The geometric triharmonic heat flow of immersed surfaces near spheres

TL;DR

This paper studies the evolution of immersed surfaces in three-dimensional space under the geometric triharmonic heat flow, establishing regularity, singularity behavior, and convergence to spheres based on initial curvature conditions.

Contribution

It introduces new interior estimates, a gap lemma for stationary solutions, and proves exponential convergence to spheres for flows with small initial curvature.

Findings

Flow solutions have a positive lifespan depending on initial curvature.

Blowup analysis shows asymptotic approach to non-umbilic stationary surfaces.

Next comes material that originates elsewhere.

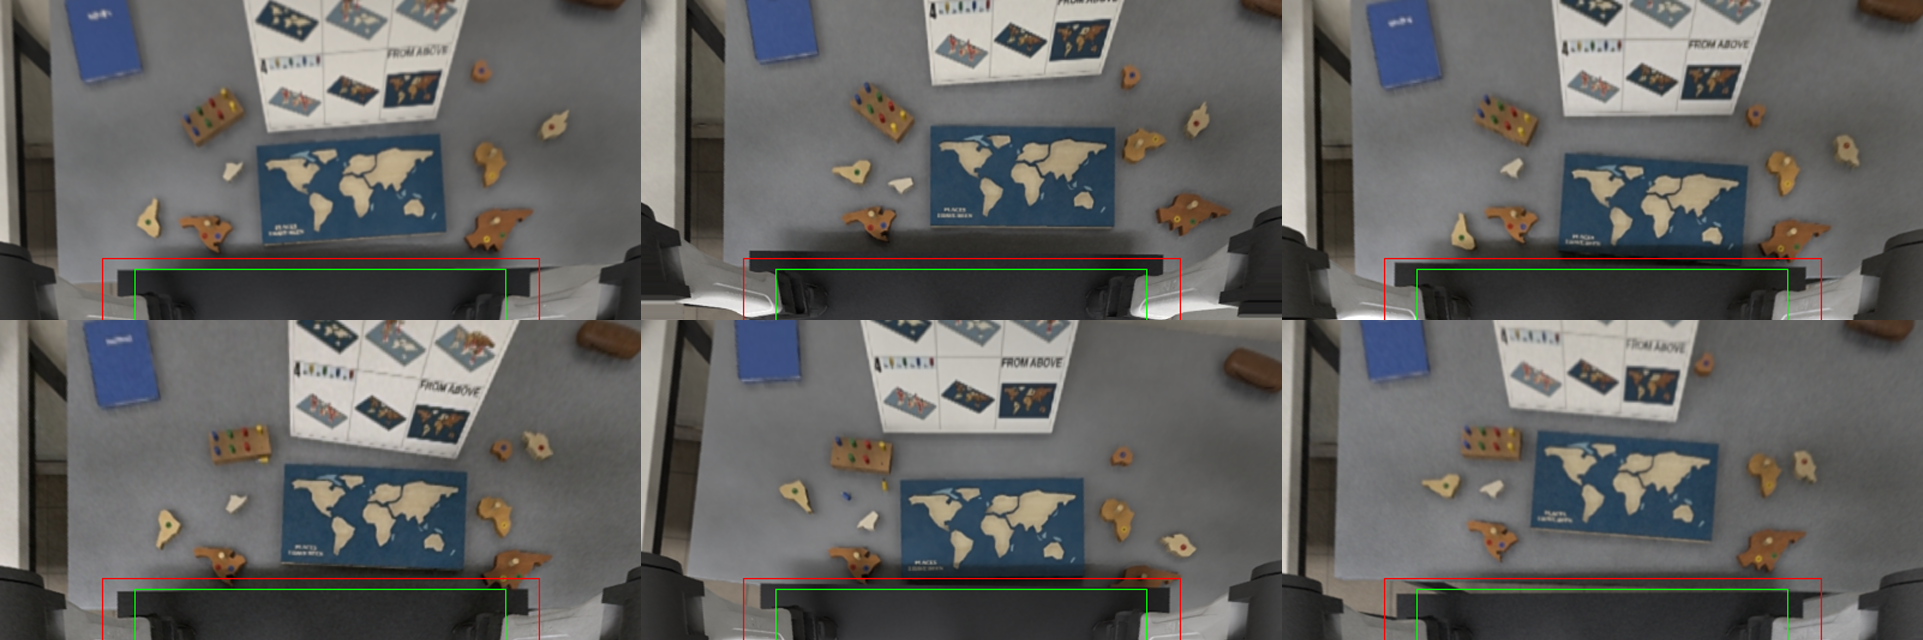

Solutions with small initial L^2-norm of tracefree curvature converge exponentially to spheres.

Abstract

We consider closed immersed surfaces in R^3 evolving by the geometric triharmonic heat flow. Using local energy estimates, we prove interior estimates and a positive absolute lower bound on the lifespan of solutions depending solely on the local concentration of curvature of the initial immersion in L^2. We further use an {\epsilon}-regularity type result to prove a gap lemma for stationary solutions. Using a monotonicity argument, we then prove that a blowup of the flow approaching a singular time is asymptotic to a non-umbilic embedded stationary surface. This allows us to conclude that any solution with initial L^2-norm of the tracefree curvature tensor smaller than an absolute positive constant converges exponentially fast to a round sphere with radius equal to the cube root of 3V_0/4{\pi}, where V_0 denotes the signed enclosed volume of the initial data.